La sempiternelle question du visa chinois demeure toujours une grosse épine dans les pieds des commerçants maliens surtout ceux évoluant dans le secteur du commerce en détail.
Depuis l’éclatement de la crise politico-sécuritaire dans notre pays en 2012, notre pays est inscrit sur la carte rouge de plusieurs autres Etats comme étant l’un des moins sûrs et dangereux dans le monde sur le plan sécuritaire. Cette mauvaise épithète que nous traînons telle une guigne, frappe malheureusement nos ressortissants surtout les commerçants. Ces derniers qui ne font autre chose que mener leurs affaires avec leurs fournisseurs et autres partenaires chinois en injectant de la devise dans l’économie de l’Empire du Milieu, connaissent le plus de difficultés dans leurs mouvements.
Pourtant, il y a 5 à 10 ans, partir en Chine ne nécessitait aucune autre formalité particulière que celles relatives aux démarches courantes de visas que le demandeur obtenait le même jour et cela quelle que soit la durée et le motif. A cause de notre situation sécuritaire, la Chine amie et partenaire traditionnelle du Mali, à travers ses autorité, a décidé que les conditions de départs sur son territoire ne doivent plus être les mêmes qu’auparavant pour nos ressortissants.
Le circuit de formalité de visa est fermé et même relève du parcours du combattant, aux dires d’un commerçant de la place. Certains d’entre eux étaient menacés de faillite par la restriction qui les frappait. Un moment donné, le Syndicat national des commerçants détaillants du Mali (Synacodem) en avait tellement marre qu’il en avait fait son cheval de bataille. Le Synacodem après plusieurs rencontres avec nos autorités et les responsables diplomatiques de l’ambassade de Chine au Mali, avaient brandi la menace de grèves, sit-in, de chasse aux ressortissants chinois sur les marchés bamakois et même de boycott de la destination Chine au profit de l’Inde, pour être entendus.
Selon nos investigations, il y a une petite amélioration de nos jours même si les commerçants restent toujours sur leur faim avec la dose de restriction qui entoure toujours l’affaire.

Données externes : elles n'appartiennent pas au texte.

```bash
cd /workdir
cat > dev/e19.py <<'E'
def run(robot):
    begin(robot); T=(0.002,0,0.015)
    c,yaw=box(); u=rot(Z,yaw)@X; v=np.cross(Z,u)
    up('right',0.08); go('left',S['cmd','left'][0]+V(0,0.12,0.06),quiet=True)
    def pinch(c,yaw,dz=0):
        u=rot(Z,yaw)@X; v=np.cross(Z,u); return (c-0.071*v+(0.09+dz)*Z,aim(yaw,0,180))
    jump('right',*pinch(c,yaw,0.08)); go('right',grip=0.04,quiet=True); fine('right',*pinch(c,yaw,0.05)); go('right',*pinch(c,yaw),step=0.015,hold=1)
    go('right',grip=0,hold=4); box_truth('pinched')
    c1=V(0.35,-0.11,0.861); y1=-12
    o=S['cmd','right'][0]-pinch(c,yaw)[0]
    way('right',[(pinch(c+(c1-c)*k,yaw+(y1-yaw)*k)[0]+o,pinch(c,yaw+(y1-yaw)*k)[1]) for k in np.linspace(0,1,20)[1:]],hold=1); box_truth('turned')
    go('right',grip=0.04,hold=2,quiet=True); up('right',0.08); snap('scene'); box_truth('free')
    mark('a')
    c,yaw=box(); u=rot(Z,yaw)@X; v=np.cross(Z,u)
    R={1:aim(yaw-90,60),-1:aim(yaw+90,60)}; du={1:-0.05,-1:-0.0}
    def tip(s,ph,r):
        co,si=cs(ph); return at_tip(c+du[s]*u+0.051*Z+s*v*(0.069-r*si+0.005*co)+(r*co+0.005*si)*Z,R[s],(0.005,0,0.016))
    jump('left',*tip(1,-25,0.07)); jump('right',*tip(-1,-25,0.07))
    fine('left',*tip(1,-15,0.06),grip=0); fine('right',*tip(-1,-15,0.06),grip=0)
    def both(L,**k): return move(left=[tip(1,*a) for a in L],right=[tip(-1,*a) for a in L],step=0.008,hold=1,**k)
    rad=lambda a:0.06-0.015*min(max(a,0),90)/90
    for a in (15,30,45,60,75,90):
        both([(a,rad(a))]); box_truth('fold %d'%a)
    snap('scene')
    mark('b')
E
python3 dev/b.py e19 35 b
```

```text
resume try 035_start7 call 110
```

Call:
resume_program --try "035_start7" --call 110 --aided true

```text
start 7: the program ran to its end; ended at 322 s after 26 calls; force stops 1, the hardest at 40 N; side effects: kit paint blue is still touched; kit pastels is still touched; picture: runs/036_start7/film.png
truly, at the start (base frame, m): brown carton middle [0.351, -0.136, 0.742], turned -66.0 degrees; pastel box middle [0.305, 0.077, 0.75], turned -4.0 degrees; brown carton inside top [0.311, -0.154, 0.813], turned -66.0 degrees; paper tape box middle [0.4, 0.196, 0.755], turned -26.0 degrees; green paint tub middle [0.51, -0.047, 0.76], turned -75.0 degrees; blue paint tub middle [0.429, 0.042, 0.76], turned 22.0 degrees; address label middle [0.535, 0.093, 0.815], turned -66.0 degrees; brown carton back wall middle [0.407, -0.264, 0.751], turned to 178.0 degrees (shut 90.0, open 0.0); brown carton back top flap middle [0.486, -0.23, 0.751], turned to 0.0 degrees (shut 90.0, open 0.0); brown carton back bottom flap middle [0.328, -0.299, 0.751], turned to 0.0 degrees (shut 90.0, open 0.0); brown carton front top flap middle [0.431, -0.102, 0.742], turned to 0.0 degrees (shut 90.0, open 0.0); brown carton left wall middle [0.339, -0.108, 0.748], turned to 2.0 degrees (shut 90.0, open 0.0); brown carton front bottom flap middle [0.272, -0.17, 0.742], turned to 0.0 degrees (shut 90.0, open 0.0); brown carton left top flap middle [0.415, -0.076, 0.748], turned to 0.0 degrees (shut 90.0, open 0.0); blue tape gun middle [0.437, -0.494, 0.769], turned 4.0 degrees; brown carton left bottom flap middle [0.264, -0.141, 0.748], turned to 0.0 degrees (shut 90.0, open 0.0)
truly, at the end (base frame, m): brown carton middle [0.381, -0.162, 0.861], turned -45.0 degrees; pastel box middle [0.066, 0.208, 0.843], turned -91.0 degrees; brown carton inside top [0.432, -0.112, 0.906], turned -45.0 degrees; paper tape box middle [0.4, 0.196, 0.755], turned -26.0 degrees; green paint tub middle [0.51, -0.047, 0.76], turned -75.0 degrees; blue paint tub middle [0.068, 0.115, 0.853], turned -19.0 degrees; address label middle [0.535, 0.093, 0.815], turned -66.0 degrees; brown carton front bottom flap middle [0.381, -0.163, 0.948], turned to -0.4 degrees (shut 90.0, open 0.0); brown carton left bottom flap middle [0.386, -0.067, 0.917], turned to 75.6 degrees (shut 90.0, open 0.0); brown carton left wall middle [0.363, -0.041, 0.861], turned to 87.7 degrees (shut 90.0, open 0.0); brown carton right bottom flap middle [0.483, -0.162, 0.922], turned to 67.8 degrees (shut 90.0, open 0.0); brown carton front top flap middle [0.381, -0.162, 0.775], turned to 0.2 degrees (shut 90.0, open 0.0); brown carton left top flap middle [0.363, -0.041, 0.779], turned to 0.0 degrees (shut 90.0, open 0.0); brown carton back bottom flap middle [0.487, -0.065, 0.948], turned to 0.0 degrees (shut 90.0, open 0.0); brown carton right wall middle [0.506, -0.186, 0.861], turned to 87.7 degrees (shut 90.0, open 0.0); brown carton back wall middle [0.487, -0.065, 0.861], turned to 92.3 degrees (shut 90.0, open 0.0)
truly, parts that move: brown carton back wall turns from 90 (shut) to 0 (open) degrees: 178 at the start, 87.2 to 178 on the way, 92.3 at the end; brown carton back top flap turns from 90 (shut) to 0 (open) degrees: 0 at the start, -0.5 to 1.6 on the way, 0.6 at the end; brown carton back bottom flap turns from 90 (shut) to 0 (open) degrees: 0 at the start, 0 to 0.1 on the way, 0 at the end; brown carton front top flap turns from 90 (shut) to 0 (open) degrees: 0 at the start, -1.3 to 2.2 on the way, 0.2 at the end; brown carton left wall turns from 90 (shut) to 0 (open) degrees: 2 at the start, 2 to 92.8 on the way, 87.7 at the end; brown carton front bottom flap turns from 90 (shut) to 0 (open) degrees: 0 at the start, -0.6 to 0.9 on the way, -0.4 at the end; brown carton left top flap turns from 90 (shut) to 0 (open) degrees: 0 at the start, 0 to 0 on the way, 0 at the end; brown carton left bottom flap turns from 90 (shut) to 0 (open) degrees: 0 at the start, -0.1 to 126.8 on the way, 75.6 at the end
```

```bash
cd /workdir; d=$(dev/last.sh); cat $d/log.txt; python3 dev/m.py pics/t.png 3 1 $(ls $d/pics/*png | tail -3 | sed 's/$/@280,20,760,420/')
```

Depuis quelques mois, le visa chinois pour le monde des affaires est l’affaire de faîtière. Une commission visa siège à la Chambre de commerce et d’industrie du Mali (CCIM). C’est là où tous les dépôts pour visa chinois se passent.
Cette commission “ad hoc” a la charge de les acheminer au consulat chinois deux fois par semaine. Il s’agit de 25 demandes de visas les lundis et autant les jeudis, soit un total de 50 demandes par semaine. Dans ce lot, le président de la CCIM a lui seul un quota de 8, qu’il peut attribuer à qui de droit, selon les besoins et pour son pouvoir discrétionnaire. Néanmoins, tous les demandeurs n’ont pas la chance d’avoir le précieux sésame non plus.
3 à 6 mois d’attente
Selon un demandeur, “il y a des commerçants qui peuvent passer 3 à 6 mois à attendre d’être parmi ceux qui doivent déposer leurs documents de voyage”.
Ce qui complique davantage la situation, c’est qu’à cause de la restriction, même les ressortissants de notre pays, détenteurs de passeports maliens, installés dans d’autres pays pour leurs affaires, sont obligés de passer par le consulat chinois de Bamako. “Comment quelqu’un qui réside à l’extérieur (RDC, Gabon, Congo, Cameroun, Côte d’Ivoire, Angola, etc.) peut-il laisser son commerce pendant des mois pour attendre un visa à Bamako ? “, s’interroge notre interlocuteur aussi choqué qu’éberlué. Il ajoute que “la possibilité devait être donnée à tout un chacun d’accomplir soi-même ses démarches et formalités comme cela se passe dans les consulats d’autres pays et que le demandeur soit satisfait dès lors que ses documents sont intacts”.
Le seul bémol dans tout ça, est que des visas de longue durée (6 mois à 1 an) sont aujourd’hui délivrés, ce qui n’était pas le cas il y a de cela quelques mois. Une autre ouverture est faite en direction de quelques privilégiés. Ces derniers ne sont pas obligés de ronger les freins ou de trop attendre. Ils sont autorisés à passer directement au consulat et non par la CCIM, s’ils disposent d’une invitation dite “officielle“ de leurs fournisseurs ou partenaires chinois. Selon nos sources, cette invitation est délivrée par les plus hautes autorités de Pékin obéissant à des procédures complexes. Ce cas ne concerne que 1/100 demandeurs.
La Chine est la principale destination des commerçants maliens. Les marchés maliens sont pour la plupart inondés de produits chinois comme l’habillement, l’électronique et l’électroménager, des pièces de rechanges pour véhicule et équipements industriels, des biens de consommation et autres produits alimentaires, des matériels de pêche, des matériaux de construction et de BTP, etc.